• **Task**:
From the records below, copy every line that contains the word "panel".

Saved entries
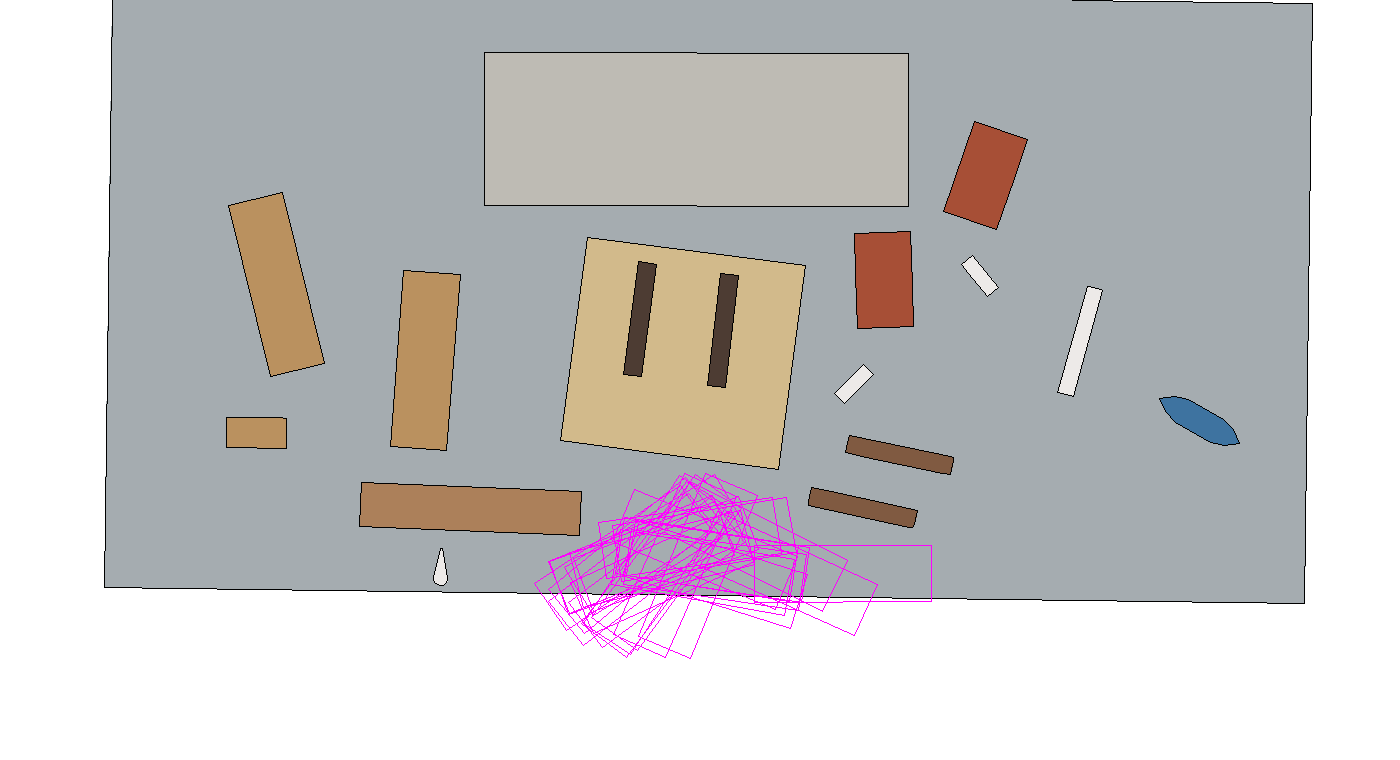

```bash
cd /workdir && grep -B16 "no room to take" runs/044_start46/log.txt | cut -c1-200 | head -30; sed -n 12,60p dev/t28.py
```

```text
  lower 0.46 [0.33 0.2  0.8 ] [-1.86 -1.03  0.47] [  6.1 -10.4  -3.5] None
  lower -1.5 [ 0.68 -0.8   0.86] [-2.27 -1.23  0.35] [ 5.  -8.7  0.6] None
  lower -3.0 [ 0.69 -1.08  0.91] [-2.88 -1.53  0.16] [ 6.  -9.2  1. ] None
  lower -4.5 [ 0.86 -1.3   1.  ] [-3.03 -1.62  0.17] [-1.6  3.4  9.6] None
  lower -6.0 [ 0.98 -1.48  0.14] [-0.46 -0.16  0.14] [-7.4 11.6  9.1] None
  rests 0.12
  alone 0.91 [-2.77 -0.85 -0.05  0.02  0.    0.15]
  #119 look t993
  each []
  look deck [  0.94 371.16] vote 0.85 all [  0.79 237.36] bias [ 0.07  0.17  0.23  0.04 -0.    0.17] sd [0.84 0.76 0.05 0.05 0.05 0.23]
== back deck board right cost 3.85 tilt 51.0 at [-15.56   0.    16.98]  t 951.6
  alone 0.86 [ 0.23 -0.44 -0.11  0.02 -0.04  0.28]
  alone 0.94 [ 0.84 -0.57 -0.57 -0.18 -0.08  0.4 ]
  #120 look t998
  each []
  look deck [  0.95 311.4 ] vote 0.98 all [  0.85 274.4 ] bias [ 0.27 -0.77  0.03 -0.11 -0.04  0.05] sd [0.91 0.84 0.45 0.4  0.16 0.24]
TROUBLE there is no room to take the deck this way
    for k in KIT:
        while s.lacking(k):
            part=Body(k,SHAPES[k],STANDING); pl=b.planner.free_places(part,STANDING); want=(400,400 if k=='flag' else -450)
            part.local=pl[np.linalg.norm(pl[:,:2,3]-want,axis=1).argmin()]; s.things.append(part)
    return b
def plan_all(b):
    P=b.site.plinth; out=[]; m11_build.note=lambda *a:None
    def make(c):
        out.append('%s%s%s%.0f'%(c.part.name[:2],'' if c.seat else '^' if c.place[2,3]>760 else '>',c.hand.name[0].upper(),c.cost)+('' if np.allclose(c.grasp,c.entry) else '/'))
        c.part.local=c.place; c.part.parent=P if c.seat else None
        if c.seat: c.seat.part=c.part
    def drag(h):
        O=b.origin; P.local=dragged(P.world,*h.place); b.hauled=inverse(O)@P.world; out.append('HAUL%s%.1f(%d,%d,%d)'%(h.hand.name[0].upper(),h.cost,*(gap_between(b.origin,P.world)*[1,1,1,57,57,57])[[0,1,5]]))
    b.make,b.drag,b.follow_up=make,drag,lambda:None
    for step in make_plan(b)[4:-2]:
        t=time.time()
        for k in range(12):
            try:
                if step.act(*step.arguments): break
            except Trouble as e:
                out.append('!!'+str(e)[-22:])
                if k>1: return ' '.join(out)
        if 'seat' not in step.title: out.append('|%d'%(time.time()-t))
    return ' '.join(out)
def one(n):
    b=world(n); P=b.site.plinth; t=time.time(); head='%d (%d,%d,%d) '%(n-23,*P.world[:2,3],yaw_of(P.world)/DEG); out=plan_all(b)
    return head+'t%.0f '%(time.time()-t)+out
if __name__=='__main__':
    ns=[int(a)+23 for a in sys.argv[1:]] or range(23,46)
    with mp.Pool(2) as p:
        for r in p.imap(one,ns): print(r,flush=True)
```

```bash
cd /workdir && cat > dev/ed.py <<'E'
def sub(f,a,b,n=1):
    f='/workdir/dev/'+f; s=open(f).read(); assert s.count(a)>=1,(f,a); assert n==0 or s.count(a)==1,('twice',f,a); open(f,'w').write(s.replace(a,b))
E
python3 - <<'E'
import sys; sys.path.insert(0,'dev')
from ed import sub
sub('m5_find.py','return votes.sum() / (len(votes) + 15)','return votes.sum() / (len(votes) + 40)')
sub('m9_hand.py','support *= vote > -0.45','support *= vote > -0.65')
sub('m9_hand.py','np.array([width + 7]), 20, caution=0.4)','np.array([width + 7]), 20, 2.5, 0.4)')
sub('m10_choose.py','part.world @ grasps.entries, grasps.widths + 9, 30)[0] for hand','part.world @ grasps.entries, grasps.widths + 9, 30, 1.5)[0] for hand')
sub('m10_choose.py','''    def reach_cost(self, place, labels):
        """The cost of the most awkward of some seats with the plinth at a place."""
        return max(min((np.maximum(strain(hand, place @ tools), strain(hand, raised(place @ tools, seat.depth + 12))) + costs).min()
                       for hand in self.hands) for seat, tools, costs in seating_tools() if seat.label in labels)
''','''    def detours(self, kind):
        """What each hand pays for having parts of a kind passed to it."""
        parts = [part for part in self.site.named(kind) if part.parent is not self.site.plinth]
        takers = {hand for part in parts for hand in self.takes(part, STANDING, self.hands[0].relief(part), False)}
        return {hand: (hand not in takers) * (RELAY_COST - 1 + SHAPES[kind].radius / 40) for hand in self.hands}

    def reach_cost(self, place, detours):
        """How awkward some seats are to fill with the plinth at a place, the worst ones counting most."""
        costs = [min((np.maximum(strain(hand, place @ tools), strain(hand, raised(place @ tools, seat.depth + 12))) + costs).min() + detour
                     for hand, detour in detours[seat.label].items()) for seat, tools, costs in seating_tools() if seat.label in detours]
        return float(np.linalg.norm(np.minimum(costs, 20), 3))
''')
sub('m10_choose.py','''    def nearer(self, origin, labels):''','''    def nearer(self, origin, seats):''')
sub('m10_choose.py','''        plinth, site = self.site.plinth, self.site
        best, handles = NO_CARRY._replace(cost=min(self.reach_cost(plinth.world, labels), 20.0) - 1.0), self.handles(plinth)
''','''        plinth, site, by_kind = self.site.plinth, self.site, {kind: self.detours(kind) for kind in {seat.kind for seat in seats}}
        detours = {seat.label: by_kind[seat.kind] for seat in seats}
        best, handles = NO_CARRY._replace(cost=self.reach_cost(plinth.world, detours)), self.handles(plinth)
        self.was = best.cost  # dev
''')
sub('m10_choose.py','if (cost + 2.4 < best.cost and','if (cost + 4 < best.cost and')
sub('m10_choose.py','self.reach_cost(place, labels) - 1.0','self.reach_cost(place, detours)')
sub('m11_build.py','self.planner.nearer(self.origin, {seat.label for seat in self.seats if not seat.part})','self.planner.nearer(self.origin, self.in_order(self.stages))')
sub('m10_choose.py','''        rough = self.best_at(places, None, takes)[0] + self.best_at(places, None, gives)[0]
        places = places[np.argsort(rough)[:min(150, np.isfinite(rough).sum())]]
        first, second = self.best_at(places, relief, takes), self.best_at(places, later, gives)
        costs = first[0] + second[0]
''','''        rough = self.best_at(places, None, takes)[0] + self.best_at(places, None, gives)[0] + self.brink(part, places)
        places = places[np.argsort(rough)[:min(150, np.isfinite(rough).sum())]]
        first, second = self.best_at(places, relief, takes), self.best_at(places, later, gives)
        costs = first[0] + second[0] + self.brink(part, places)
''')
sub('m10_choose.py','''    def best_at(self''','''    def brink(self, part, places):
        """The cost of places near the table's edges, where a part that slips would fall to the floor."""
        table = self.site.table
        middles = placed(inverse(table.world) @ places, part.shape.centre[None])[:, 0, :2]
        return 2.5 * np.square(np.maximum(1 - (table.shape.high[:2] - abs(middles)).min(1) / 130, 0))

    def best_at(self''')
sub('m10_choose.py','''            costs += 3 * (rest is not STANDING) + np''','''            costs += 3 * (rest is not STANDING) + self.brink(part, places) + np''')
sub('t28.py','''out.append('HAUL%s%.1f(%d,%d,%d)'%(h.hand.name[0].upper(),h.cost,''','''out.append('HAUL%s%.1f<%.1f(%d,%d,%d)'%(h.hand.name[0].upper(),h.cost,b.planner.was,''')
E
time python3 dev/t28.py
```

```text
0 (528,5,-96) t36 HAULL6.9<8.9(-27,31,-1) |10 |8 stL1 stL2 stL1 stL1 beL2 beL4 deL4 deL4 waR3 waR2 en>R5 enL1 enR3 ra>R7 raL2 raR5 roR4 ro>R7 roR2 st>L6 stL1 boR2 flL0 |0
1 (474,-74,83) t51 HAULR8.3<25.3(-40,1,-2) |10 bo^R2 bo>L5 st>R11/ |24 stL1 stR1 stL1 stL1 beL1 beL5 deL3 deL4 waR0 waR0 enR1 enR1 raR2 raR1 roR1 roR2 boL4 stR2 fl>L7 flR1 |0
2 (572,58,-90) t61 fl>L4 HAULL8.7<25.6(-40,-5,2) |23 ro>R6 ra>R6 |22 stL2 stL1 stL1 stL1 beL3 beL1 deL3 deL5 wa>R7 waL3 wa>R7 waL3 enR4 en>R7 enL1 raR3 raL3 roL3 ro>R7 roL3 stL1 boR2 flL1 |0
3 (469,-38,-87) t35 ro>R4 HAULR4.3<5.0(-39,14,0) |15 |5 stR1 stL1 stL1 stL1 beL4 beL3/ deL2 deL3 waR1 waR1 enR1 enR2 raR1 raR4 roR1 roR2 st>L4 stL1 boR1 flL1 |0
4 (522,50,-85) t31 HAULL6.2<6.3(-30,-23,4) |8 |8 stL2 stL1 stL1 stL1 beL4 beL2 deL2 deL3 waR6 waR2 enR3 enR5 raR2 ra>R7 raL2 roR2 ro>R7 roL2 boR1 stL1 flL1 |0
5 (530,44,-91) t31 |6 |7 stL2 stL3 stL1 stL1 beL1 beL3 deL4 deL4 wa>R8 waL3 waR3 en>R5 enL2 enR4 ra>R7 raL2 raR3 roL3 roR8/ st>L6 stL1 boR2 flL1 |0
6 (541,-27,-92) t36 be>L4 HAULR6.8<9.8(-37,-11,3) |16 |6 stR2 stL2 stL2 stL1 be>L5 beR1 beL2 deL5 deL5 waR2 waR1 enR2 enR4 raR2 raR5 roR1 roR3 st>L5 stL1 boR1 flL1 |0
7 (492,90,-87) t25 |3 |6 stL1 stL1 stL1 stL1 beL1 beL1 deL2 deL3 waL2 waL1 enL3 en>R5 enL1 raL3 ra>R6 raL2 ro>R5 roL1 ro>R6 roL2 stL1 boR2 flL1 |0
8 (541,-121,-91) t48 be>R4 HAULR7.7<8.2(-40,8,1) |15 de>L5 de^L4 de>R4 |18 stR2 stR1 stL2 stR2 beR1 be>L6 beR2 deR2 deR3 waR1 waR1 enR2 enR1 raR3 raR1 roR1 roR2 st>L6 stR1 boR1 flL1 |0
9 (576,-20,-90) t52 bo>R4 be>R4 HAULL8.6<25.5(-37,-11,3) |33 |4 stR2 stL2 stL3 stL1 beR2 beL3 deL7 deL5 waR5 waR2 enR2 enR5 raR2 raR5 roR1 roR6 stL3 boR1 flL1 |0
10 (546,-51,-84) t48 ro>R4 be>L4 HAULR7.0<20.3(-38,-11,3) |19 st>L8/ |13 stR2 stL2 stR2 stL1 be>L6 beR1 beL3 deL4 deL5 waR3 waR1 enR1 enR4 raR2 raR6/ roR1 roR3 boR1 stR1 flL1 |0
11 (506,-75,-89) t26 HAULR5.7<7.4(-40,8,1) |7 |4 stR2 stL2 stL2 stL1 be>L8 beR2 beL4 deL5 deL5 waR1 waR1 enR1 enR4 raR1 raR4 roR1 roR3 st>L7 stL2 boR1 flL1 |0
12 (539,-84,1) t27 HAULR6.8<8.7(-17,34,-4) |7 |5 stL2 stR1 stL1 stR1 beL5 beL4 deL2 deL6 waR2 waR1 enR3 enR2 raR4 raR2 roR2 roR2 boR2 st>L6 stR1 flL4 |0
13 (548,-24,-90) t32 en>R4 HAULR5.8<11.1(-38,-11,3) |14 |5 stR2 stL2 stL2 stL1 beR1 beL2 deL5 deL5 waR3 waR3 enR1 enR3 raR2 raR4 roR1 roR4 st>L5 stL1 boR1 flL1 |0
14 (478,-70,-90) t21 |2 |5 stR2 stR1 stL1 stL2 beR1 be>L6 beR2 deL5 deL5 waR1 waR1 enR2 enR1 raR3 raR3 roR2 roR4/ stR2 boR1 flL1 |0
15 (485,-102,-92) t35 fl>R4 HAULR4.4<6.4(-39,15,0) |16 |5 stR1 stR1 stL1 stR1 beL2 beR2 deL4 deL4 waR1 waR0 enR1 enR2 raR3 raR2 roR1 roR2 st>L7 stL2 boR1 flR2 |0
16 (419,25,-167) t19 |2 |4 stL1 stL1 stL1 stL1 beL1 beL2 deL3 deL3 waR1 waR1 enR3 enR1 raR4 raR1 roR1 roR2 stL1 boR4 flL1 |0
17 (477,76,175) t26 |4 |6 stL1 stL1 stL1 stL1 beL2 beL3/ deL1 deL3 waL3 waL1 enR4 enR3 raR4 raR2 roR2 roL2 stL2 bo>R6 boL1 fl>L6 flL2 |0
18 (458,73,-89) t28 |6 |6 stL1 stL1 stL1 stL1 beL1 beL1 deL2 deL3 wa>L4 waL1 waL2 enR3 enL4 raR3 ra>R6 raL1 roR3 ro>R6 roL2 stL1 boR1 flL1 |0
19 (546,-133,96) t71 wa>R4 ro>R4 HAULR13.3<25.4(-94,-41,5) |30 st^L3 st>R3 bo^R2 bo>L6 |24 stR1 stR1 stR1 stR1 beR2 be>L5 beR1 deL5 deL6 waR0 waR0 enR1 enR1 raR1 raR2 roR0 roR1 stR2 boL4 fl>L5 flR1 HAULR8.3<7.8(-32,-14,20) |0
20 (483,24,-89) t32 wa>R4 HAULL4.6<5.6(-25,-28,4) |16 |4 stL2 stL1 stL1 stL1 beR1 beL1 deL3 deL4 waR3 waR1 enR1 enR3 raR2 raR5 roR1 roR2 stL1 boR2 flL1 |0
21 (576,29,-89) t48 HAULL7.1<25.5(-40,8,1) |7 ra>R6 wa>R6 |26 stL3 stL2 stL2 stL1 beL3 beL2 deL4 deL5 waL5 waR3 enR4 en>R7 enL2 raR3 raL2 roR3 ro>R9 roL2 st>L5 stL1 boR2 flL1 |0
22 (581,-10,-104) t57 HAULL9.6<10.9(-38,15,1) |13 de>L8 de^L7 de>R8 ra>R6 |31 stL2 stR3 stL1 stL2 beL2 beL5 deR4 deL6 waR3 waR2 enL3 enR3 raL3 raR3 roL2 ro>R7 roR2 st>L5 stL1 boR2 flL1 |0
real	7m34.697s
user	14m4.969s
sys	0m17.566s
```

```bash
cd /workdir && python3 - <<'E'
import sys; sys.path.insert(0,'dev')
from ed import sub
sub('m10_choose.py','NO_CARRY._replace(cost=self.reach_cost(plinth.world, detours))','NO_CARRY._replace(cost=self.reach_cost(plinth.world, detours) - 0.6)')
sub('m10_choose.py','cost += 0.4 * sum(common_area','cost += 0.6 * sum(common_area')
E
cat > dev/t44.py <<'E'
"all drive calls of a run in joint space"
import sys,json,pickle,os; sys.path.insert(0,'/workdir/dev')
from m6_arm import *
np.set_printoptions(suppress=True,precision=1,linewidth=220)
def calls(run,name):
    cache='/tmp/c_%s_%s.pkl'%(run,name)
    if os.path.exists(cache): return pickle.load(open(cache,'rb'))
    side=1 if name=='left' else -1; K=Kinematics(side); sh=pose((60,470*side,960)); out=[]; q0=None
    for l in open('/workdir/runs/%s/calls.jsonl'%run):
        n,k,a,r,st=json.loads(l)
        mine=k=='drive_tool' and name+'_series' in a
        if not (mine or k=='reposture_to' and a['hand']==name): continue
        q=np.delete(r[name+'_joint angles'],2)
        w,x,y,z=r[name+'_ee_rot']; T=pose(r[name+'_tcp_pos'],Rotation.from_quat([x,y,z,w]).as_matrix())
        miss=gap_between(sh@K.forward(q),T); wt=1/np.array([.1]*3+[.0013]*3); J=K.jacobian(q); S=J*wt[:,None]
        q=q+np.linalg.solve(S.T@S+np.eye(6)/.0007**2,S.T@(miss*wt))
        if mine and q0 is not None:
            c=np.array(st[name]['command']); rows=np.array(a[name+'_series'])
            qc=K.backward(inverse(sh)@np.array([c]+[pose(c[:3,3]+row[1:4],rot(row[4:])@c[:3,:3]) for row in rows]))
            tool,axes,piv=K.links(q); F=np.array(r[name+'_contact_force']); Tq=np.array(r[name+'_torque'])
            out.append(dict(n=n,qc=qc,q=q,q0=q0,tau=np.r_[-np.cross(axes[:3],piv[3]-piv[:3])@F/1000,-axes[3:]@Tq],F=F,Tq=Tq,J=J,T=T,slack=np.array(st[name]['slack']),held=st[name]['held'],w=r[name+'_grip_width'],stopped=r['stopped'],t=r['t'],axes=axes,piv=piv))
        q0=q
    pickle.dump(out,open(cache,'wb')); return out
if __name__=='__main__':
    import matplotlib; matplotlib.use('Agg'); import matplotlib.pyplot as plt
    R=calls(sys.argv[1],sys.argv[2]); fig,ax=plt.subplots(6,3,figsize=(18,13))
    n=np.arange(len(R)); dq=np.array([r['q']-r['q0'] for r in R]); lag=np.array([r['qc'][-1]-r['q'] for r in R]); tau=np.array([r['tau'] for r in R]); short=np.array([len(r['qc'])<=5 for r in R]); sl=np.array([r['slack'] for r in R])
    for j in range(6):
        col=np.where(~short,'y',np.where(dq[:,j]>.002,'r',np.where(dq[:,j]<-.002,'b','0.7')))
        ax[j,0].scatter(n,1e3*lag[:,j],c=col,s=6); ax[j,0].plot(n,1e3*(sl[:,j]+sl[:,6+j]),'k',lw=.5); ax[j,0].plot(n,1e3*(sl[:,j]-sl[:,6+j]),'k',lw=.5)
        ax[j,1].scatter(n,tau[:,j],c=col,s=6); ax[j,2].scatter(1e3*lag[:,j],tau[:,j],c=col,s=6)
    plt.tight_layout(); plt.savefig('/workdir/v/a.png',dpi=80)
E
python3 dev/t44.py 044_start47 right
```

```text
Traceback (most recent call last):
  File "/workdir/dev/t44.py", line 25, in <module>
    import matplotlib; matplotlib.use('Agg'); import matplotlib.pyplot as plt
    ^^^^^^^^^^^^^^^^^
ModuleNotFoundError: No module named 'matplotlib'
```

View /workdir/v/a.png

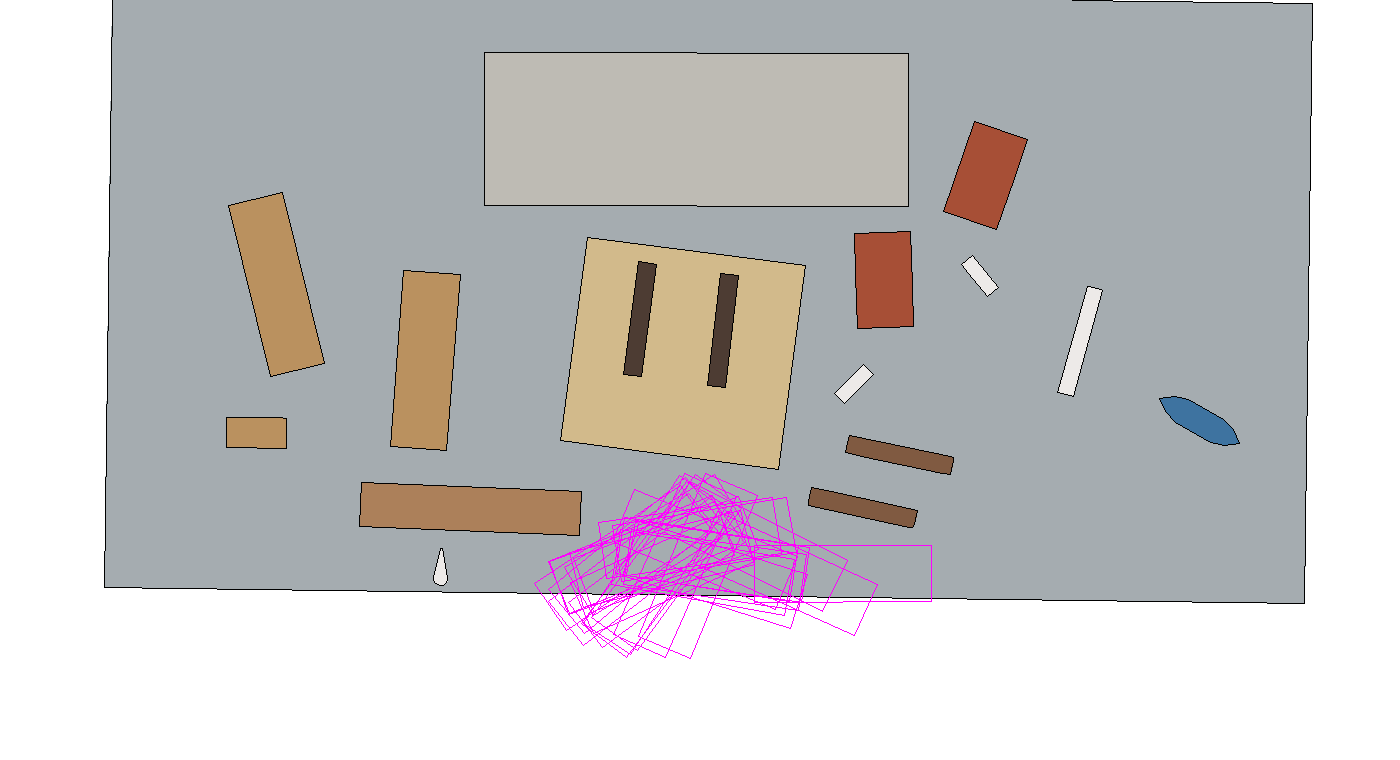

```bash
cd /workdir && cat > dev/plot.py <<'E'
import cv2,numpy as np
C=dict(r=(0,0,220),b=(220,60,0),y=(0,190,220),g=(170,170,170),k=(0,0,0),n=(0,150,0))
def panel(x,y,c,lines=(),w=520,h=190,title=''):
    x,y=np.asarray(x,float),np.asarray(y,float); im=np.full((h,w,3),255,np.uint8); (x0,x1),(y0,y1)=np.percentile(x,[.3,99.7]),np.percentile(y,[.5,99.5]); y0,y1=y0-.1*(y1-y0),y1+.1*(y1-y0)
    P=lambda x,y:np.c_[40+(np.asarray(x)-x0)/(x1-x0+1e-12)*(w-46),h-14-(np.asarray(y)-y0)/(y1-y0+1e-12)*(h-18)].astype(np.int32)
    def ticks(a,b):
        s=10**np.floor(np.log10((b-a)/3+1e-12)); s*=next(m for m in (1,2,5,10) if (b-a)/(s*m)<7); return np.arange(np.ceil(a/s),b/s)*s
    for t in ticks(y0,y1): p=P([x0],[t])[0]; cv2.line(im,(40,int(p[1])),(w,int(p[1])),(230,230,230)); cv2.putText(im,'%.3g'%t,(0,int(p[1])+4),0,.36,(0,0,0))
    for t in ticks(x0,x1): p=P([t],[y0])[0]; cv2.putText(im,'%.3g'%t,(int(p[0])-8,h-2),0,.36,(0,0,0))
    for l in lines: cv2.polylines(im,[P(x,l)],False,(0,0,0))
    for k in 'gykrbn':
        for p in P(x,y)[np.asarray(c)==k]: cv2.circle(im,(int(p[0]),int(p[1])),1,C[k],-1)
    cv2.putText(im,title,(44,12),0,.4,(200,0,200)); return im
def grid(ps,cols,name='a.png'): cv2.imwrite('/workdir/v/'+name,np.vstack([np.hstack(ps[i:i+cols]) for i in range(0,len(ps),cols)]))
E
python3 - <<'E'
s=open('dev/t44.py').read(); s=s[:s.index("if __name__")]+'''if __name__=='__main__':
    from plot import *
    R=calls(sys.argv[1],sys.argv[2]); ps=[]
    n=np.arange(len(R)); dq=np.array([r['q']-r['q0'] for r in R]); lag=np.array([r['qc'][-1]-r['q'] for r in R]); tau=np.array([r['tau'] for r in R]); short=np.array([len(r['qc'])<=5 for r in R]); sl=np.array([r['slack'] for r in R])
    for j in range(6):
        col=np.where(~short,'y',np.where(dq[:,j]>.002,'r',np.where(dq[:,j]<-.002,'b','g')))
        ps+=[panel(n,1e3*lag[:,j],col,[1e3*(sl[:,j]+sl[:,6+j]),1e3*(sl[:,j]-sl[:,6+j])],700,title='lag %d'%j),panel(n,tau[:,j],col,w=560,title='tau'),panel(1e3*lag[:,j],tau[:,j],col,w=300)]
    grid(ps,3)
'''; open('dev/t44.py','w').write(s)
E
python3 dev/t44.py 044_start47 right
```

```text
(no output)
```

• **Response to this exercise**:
def panel(x,y,c,lines=(),w=520,h=190,title=''):
        ps+=[panel(n,1e3*lag[:,j],col,[1e3*(sl[:,j]+sl[:,6+j]),1e3*(sl[:,j]-sl[:,6+j])],700,title='lag %d'%j),panel(n,tau[:,j],col,w=560,title='tau'),panel(1e3*lag[:,j],tau[:,j],col,w=300)]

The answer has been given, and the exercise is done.